This study aimed to investigate how the unique structured composite film affects the Li deposition behavior. To achieve this aim, we deposited varying amounts of Li on different electrodes and conducted SEM observations. The Li plating and stripping behavior of LM-SPF@Cu and bare Cu electrodes is captured in Fig. 3, with Fig. 3a and e outlining the changes in the schematic diagram of the morphology of the electrode's Li plating and stripping behavior. Moreover, to further characterize this process, Li was deposited on Cu foil through the LM-SPF, as confirmed by the cross-sectional SEM image shown in Fig. S9.† During plating, substantial growth of Li dendrites was observed on the bare Cu electrode after plating with 2.0 mA h cm−2, and “tip spots” of uneven Li nucleation were formed (Fig. 3b). When plated further up to 4.0 mA h cm−2, the growth of Li dendrites worsened, and clumps formed instead (Fig. 3c). This not only expedited the growth of lithium dendrites but also the consumption of electrolytes. Subsequently, when the same capacity of 4.0 mA h cm−2 was completely removed, a lot of “dead Li” accumulated on the surface of the bare Cu electrode, attributed to the accumulation of lithium dendrites and the products of electrolyte decomposition, further slowing down the kinetics (Fig. 3d). In sharp contrast, the LM-SPF@Cu electrode filled the pits on the surface of the composite film initially when the deposition area increased from 2 mA h cm−2 to 4 mA h cm−2 (Fig. 3f) and then deposited in the plane area (Fig. 3g). Remarkably, at the same charge density at current 1 V after complete stripping, Li deposited on the LM-SPF@Cu electrode, no “dead Li” formed, and the pits on the film surface were restored (Fig. 3h). This suggests that LM nanoparticles play a pivotal role in the nucleation and deposition processes of Li metal, as well as in the composite film's excellent reversibility.

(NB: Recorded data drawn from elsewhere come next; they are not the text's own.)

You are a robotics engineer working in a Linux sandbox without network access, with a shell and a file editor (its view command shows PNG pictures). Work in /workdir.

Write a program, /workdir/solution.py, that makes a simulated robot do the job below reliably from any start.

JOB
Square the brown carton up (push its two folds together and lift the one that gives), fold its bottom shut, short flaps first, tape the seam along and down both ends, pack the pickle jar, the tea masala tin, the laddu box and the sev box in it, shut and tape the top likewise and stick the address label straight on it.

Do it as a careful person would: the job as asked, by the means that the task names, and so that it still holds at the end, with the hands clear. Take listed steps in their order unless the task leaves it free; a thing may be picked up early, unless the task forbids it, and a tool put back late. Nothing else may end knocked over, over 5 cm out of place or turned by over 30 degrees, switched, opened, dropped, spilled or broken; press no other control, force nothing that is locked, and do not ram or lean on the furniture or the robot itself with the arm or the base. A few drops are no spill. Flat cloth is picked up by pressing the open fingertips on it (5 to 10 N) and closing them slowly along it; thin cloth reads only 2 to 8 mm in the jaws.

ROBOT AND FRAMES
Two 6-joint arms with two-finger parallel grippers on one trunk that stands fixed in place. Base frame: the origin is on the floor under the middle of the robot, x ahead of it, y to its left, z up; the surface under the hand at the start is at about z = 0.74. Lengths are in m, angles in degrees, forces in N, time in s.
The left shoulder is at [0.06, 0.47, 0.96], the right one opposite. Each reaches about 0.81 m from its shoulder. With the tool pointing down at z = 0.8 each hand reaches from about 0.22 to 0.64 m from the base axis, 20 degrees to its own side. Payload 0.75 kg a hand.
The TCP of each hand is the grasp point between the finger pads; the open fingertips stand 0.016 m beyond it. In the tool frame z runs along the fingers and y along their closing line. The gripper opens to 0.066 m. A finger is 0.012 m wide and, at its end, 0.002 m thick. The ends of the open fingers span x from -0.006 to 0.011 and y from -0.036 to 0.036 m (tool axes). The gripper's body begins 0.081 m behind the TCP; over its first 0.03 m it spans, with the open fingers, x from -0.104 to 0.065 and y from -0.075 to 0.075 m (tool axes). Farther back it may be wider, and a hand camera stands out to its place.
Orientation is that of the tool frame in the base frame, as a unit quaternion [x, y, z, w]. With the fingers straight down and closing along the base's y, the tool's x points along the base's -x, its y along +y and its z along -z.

The COMSOL multiphysics method was utilized to validate the above conclusion by simulating the distribution of the electric ion and lithium ion concentrations. Initially, the concentration and electric field were uniformly distributed on the surface (Fig. 3i). As the amount of lithium deposition increased from 2 to 4 mA h cm−2, lithium ions were preferentially deposited at the bottom of the cavities (Fig. 3j) and then deposited in the plane area (Fig. 3k). This indicated that Li was preferentially deposited in the surface pits rather than the top flat region, indicating that the surface pits could act as additional Li plating hosts, increasing the deposition area of Li, which would reduce the local current density, thereby inhibiting dendrite growth. Stripping at the same current density resulted in the reappearance of the pits (Fig. 3l), demonstrating that the lithiophilicity of the LM could effectively induce an orderly and uniform deposition of lithium, which was consistent with SEM observations (Fig. 3f and h). The unique structure of the LM and polymer network skeleton aided in making the flux uniform and reducing the local current density, which resulted in stable lithium plating behavior and the formation of a dense lithium plating layer that could be reversibly stripped and restored on the LM-SPF@Cu electrode (Fig. 3h). Conversely, bare Cu electrodes lacked a stable SEI, leading to dispersed Li nucleation.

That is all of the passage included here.